Menanggapi situasi ini, Armando menuntut Lembaga Kemahasiswaan Universitas (LKU) UKSW untuk membuka ruang dialog yang lebih inklusif, melibatkan mahasiswa, senat universitas, sivitas akademika, dan Rektor UKSW secara bersama-sama. Ia menekankan pentingnya peran mahasiswa sebagai subjek dalam pembuatan kebijakan, bukan hanya sebagai objek yang pasif.
"Mahasiswa tidak hanya dijadikan obyek dari kebijakan, tapi juga subyek yang memiliki hak untuk didengar dan dilibatkan," imbuhnya.
Kritik dari Akademisi Fakultas Hukum
Kritik serupa juga datang dari Prof. Umbu Rauta, seorang akademisi dari Fakultas Hukum UKSW. Ia mengungkapkan bahwa permintaan dialog dari Fakultas Hukum yang diajukan sejak bulan Januari hingga saat ini belum mendapatkan respons dari pihak rektorat. Umbu menilai, dialog yang diinisiasi oleh Rektor UKSW pada tanggal 16 Mei 2025 lalu dikemas dengan kurang tepat, baik dari segi desain maupun substansi. Ia menganggap acara tersebut tidak lebih dari sekadar klarifikasi sepihak yang subjektif, tidak partisipatoris, tidak transparan, dan manipulatif.
"Dialog ini tidak menjawab pokok persoalan. Tidak lebih dari sekadar klarifikasi sepihak, subjektif, tidak partisipatoris, tidak transparan dan manipulatif sehingga dimaknai tidak pernah ada dialog yang sesungguhnya," kata Umbu dengan nada kecewa.
Umbu juga menyoroti ketidaktransparanan dalam evaluasi kinerja pejabat kampus yang disampaikan oleh Rektor dalam dialog tersebut. Ia mempertanyakan kriteria dan hasil evaluasi yang tidak pernah disampaikan kepada pihak-pihak yang dievaluasi.
Klarifikasi Rektor UKSW
Sebelumnya, Rektor UKSW Prof. Intyas Utami dalam keterangan tertulisnya menyatakan bahwa audiensi tersebut diadakan untuk mendengar dan membangun dialog langsung atas aspirasi yang disampaikan oleh Fakultas Hukum, Fakultas Teknologi Informasi, dan Fakultas Teologi.
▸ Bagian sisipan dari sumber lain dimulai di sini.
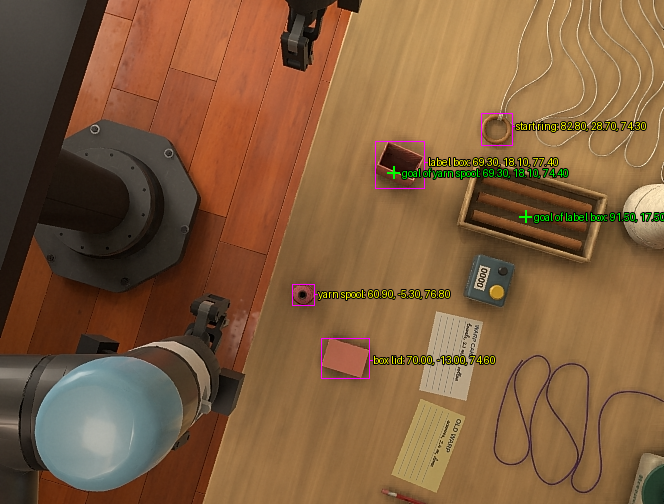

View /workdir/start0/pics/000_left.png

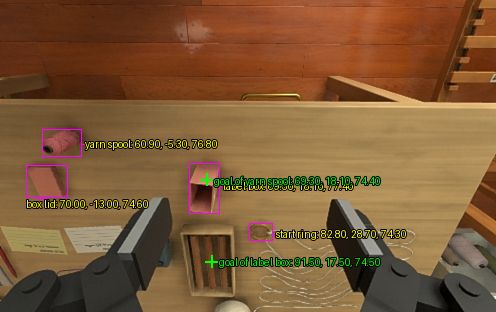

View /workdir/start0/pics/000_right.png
Ia mengapresiasi aspirasi yang disampaikan oleh mahasiswa dan dosen.
"Kami membuka ruang dialog di Balairung Universitas, sebagai bentuk apresiasi atas aspirasi yang disampaikan civitas akademika," jelas Intyas.
Audiensi tersebut dihadiri oleh mahasiswa dan dosen lintas fakultas di UKSW, dengan berbagai aspirasi terkait peningkatan fasilitas kampus penunjang perkuliahan. Wakil Rektor Bidang Keuangan, Infrastruktur, dan Perencanaan (KIP), Priyo Hadi Ari, menegaskan bahwa aspirasi yang disampaikan akan menjadi prioritas dan akan segera ditindaklanjuti.
"Minggu depan kami akan turun ke lapangan langsung untuk melakukan pengecekan dan melakukan follow up. Aspirasi yang disampaikan rekan mahasiswa dalam audiensi ini, akan kami jadikan prioritas," pungkas Priyo Hadi Ari.